Nach dem tollen Auftritt beim zweiten Keep it True Festival durfte man gespannt sein, was Halloween (US) auf Platte noch zustande bringen würden. Erschienen sind nun innerhalb von einem kurzen Zeitraum eine EP und diese CD hier, die sich "Horror Fire" nennt und ein sehr zwiespältiges Licht wirft. Beginnen wir - analog zum Album - mit der Schokoladenseite, die Halloween während der ersten 30 Minuten präsentieren. Und das ist US-Metal auf ALLERHÖCHSTEM NIVEAU! Ob "Wake Up Screaming", "Halloween Night" oder "The Crush", hier prallt eine wunderbar düstere Atmosphäre auf herrlich klischeebeladene Texte und feinste US-Riffs, die ein ums andere Mal an King Diamond bzw. Mercyful Fate erinnern und mit der vorzüglichen Gesangsleistung von Brian Thomas geradewegs auf den Metal-Olymp zusteuern. Noch geiler wird es dann allerdings mit dem Zwischenspiel "The End and the Beginning", das einfach nur herrlich ins Konzept von Halloween paßt und durch und durch Heavy Metal ist (MUSS MAN GEHÖRT HABEN!), gefolgt vom famosen "Nobody's Home", bei dem es kaum noch ein Halten gibt. Wirklich grandios!

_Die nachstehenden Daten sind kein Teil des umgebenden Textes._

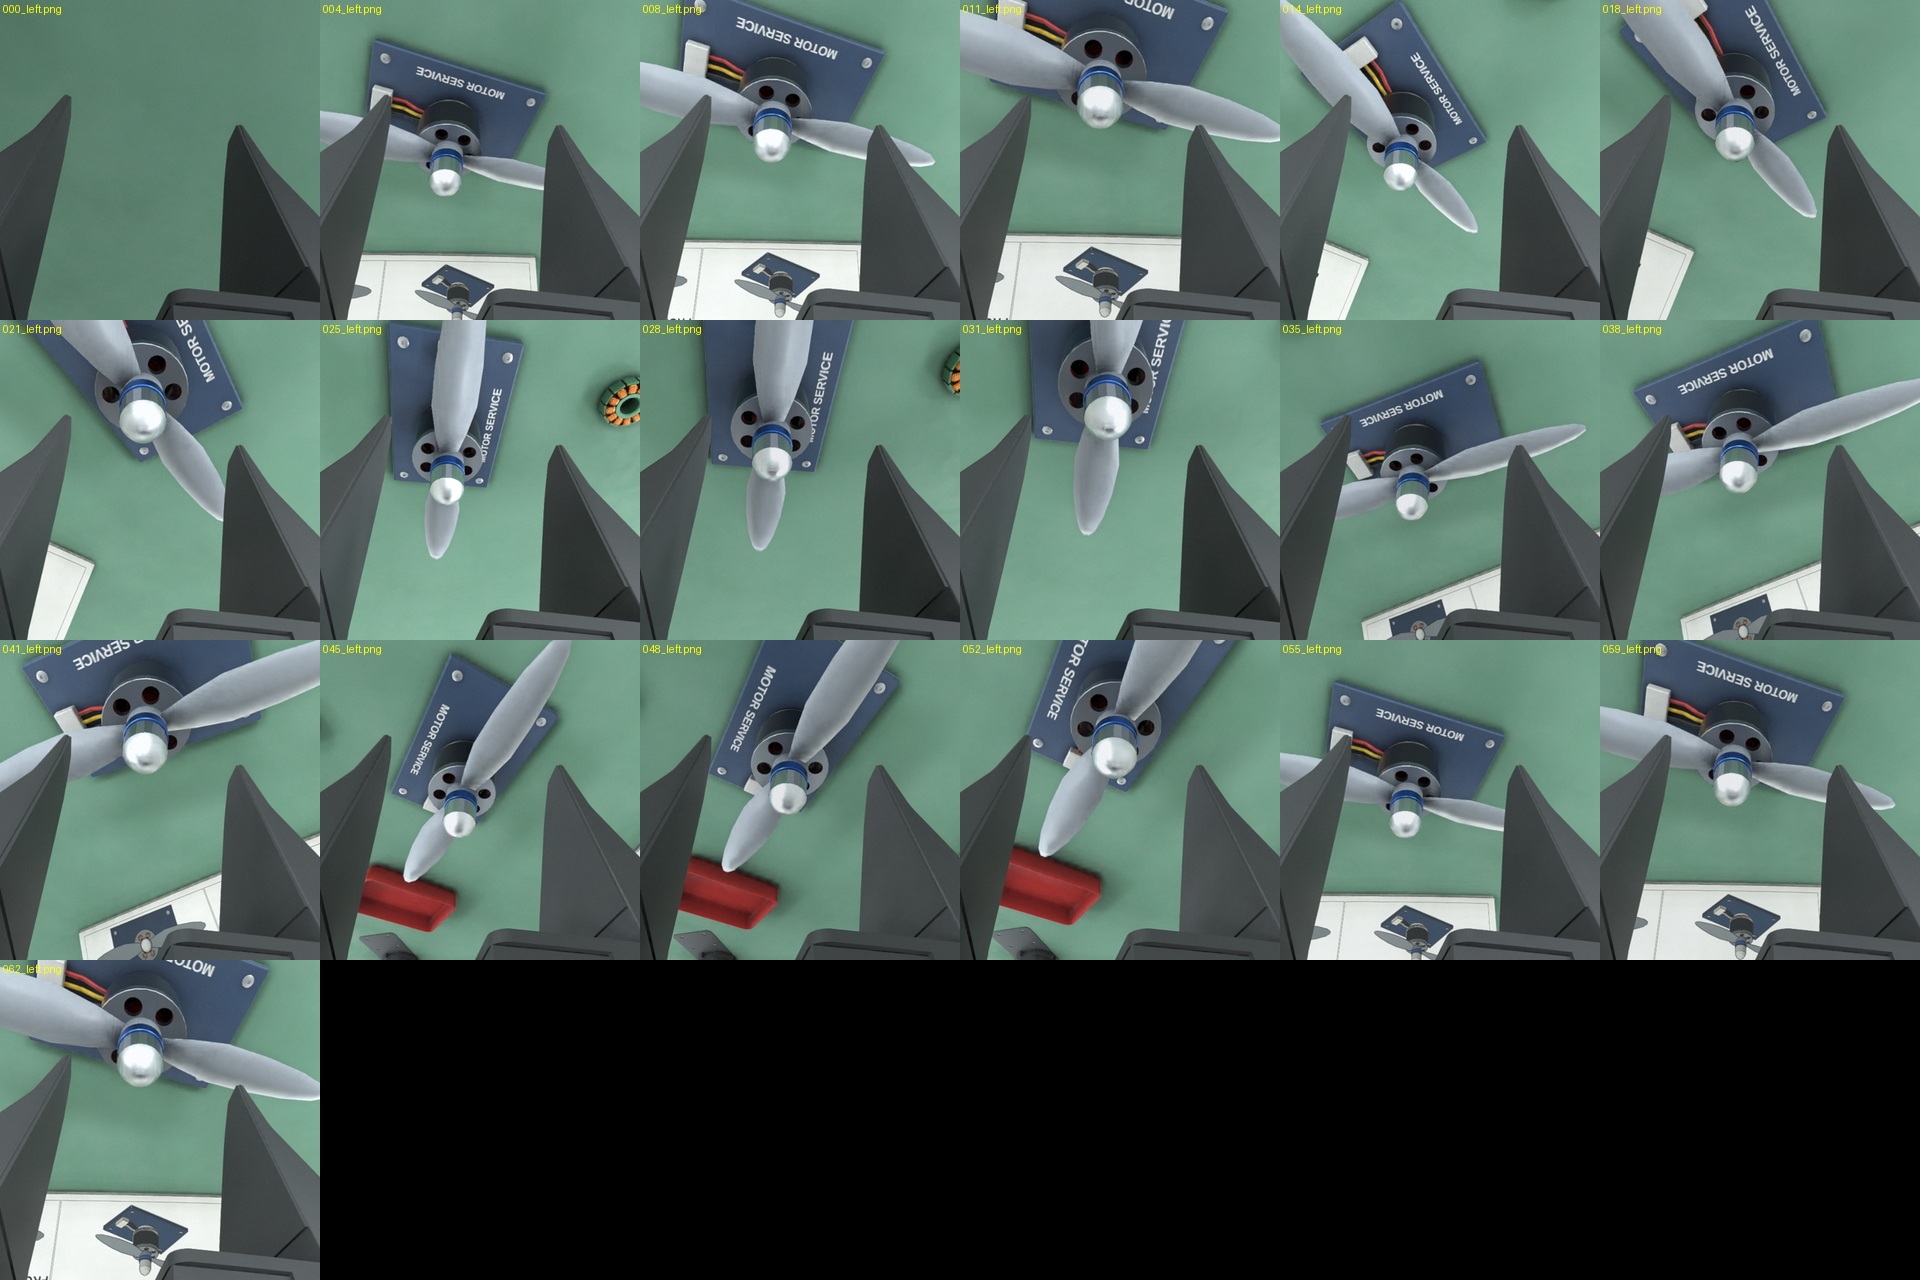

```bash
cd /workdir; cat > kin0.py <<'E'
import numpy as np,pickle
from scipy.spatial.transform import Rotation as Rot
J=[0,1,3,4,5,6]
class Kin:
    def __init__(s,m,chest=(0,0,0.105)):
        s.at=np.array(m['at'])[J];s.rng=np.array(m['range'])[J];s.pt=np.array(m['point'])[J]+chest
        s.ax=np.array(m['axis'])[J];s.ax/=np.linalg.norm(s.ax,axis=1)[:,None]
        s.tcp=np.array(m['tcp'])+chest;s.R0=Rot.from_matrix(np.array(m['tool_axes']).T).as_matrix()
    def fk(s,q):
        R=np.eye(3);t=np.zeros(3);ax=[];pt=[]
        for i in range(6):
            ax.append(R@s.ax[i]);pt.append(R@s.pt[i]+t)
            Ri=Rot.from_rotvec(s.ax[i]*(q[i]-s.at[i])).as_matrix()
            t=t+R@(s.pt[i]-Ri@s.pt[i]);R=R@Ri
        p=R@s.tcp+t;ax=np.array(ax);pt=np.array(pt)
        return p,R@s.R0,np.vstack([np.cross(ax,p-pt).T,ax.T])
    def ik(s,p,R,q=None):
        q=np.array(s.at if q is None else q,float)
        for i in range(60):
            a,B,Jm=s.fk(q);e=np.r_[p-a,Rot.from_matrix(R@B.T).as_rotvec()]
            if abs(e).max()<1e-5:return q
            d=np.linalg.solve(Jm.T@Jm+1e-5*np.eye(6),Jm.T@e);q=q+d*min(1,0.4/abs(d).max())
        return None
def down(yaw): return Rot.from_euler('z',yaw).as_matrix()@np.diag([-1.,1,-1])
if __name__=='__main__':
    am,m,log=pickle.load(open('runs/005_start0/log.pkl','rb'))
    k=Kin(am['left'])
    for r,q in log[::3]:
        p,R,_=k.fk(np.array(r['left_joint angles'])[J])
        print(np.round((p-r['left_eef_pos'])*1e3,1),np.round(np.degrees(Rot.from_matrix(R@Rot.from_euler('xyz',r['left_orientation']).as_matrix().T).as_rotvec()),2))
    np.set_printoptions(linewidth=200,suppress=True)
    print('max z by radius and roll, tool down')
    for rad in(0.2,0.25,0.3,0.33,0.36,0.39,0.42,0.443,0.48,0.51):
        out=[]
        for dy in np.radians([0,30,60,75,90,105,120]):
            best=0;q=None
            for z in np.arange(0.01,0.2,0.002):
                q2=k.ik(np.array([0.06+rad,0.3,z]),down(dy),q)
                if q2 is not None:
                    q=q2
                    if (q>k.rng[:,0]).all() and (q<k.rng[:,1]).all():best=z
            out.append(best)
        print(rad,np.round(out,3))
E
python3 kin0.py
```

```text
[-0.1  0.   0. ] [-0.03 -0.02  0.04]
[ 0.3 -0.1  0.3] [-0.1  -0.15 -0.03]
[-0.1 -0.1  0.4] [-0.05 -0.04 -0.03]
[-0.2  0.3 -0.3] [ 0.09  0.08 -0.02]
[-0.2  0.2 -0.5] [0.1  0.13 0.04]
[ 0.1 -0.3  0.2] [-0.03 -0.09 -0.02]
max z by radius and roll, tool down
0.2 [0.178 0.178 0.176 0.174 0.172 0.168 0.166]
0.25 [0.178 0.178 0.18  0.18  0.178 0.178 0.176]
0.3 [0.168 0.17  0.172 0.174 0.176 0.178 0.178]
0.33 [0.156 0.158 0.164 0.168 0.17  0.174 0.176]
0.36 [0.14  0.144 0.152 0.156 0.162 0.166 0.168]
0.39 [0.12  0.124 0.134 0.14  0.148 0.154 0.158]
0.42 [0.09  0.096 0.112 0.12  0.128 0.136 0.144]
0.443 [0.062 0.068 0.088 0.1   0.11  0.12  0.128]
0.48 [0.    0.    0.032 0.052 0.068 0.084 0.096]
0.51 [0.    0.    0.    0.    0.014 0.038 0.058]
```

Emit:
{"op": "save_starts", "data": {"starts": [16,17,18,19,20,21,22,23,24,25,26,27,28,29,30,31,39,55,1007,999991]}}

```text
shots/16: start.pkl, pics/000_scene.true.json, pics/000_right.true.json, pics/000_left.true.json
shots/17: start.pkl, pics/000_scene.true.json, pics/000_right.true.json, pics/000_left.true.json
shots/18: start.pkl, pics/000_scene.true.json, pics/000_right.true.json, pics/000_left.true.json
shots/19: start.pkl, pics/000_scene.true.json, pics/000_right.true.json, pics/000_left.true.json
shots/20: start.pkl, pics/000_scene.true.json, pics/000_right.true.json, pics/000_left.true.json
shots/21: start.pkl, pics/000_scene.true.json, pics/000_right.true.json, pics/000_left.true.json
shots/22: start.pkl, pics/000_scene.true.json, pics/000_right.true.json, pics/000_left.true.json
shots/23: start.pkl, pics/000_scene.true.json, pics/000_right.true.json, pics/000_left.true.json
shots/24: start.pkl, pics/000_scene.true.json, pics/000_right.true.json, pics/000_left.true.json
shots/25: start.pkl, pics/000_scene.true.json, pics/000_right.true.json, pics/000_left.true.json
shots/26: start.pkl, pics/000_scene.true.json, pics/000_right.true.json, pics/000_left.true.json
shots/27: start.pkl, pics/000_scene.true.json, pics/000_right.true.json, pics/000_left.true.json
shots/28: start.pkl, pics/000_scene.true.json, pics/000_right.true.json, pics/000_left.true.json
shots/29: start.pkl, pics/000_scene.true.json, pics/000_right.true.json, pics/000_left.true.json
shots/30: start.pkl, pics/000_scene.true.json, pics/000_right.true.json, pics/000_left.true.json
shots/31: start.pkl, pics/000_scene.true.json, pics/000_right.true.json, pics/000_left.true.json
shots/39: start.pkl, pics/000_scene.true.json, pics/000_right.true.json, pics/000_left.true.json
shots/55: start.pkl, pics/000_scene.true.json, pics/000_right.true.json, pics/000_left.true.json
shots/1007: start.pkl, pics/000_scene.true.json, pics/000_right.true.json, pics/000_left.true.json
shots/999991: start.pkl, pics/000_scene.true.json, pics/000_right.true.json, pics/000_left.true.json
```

Leider sinkt das Niveau dann aber beträchtlich, denn nicht nur hat sich mit dem anschließenden "Rage" ein auf modern getrimmter Rohrkrepierer eingeschleust, auch in der Folge klingen die Songs zum Teil wesentlich zeitgemäßer, so daß mit "12" gleich noch ein zweiter Song enthalten ist, den man getrost hätte weglassen können. Bei einer Gesamtspielzeit von gut 68 Minuten hätte dies nichtmal sonderlich weh getan. Zwischendurch gibt's zwar immer nochmal ein paar kleinere Lichtblicke zu hören, wie z.B. "13", das mir trotz seiner etwas moderneren Riffs wieder ziemlich gut gefällt, das Niveau der ersten 30 Minuten erreichen Halloween aber nicht mehr. Schon verwunderlich ein solcher Bruch, der nicht nur die Klasse der Musik betrifft, sondern auch deren Ausrichtung. Da könnte man fast vermuten, das Material sei ursprünglich für das modernere Soloprojekt von Sänger Thomas vorgesehen gewesen. Schade, aber da die erste Hälfte der CD wirklich genial ist, solltet ihr nichtsdestotrotz ein Auge auf "Horror Fire" werfen. Erhältlich ist die Scheibe für 15,50 Euro bei Hellion Records.